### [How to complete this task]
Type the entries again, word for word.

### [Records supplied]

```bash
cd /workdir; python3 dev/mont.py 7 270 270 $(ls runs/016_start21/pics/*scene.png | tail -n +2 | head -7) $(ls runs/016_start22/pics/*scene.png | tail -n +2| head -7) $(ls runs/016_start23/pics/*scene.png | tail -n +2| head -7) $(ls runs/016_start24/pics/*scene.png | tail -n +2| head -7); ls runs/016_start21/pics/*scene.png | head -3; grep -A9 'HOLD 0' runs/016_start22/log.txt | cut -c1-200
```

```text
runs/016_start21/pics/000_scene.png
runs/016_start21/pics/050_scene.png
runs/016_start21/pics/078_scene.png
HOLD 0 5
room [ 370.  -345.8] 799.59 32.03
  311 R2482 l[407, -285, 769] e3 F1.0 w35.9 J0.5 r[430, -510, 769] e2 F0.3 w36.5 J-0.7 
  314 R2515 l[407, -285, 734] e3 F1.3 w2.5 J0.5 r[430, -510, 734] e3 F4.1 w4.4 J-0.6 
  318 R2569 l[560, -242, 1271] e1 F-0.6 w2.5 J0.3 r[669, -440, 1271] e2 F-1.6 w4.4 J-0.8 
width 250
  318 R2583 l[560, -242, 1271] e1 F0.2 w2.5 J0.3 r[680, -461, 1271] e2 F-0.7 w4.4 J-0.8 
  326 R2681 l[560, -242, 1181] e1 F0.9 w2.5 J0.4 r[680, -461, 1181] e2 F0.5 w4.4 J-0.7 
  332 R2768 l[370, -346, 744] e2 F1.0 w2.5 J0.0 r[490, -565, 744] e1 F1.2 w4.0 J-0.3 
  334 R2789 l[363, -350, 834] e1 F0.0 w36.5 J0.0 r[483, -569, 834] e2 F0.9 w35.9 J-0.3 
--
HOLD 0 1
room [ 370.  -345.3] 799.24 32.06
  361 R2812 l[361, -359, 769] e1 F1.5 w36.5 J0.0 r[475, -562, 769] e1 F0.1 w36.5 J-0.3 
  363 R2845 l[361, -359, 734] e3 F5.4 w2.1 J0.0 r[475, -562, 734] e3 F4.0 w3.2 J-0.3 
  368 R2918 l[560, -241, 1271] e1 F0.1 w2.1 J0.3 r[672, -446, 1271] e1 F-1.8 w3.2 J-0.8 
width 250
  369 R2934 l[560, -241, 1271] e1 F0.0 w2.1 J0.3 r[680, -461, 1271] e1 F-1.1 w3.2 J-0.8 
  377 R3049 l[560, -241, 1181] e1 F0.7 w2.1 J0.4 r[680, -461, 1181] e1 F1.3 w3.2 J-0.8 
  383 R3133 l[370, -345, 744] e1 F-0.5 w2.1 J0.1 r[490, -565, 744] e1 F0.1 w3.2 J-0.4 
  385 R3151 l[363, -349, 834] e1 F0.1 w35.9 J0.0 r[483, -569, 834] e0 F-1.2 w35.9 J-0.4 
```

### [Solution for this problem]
```bash
cd /workdir; python3 dev/mont.py 7 270 270 $(ls runs/016_start21/pics/*scene.png | tail -n +2 | head -7) $(ls runs/016_start22/pics/*scene.png | tail -n +2| head -7) $(ls runs/016_start23/pics/*scene.png | tail -n +2| head -7) $(ls runs/016_start24/pics/*scene.png | tail -n +2| head -7); ls runs/016_start21/pics/*scene.png | head -3; grep -A9 'HOLD 0' runs/016_start22/log.txt | cut -c1-200
```

```text
runs/016_start21/pics/000_scene.png
runs/016_start21/pics/050_scene.png
runs/016_start21/pics/078_scene.png
HOLD 0 5
room [ 370.  -345.8] 799.59 32.03
  311 R2482 l[407, -285, 769] e3 F1.0 w35.9 J0.5 r[430, -510, 769] e2 F0.3 w36.5 J-0.7 
  314 R2515 l[407, -285, 734] e3 F1.3 w2.5 J0.5 r[430, -510, 734] e3 F4.1 w4.4 J-0.6 
  318 R2569 l[560, -242, 1271] e1 F-0.6 w2.5 J0.3 r[669, -440, 1271] e2 F-1.6 w4.4 J-0.8 
width 250
  318 R2583 l[560, -242, 1271] e1 F0.2 w2.5 J0.3 r[680, -461, 1271] e2 F-0.7 w4.4 J-0.8 
  326 R2681 l[560, -242, 1181] e1 F0.9 w2.5 J0.4 r[680, -461, 1181] e2 F0.5 w4.4 J-0.7 
  332 R2768 l[370, -346, 744] e2 F1.0 w2.5 J0.0 r[490, -565, 744] e1 F1.2 w4.0 J-0.3 
  334 R2789 l[363, -350, 834] e1 F0.0 w36.5 J0.0 r[483, -569, 834] e2 F0.9 w35.9 J-0.3 
--
HOLD 0 1
room [ 370.  -345.3] 799.24 32.06
  361 R2812 l[361, -359, 769] e1 F1.5 w36.5 J0.0 r[475, -562, 769] e1 F0.1 w36.5 J-0.3 
  363 R2845 l[361, -359, 734] e3 F5.4 w2.1 J0.0 r[475, -562, 734] e3 F4.0 w3.2 J-0.3 
  368 R2918 l[560, -241, 1271] e1 F0.1 w2.1 J0.3 r[672, -446, 1271] e1 F-1.8 w3.2 J-0.8 
width 250
  369 R2934 l[560, -241, 1271] e1 F0.0 w2.1 J0.3 r[680, -461, 1271] e1 F-1.1 w3.2 J-0.8 
  377 R3049 l[560, -241, 1181] e1 F0.7 w2.1 J0.4 r[680, -461, 1181] e1 F1.3 w3.2 J-0.8 
  383 R3133 l[370, -345, 744] e1 F-0.5 w2.1 J0.1 r[490, -565, 744] e1 F0.1 w3.2 J-0.4 
  385 R3151 l[363, -349, 834] e1 F0.1 w35.9 J0.0 r[483, -569, 834] e0 F-1.2 w35.9 J-0.4 
```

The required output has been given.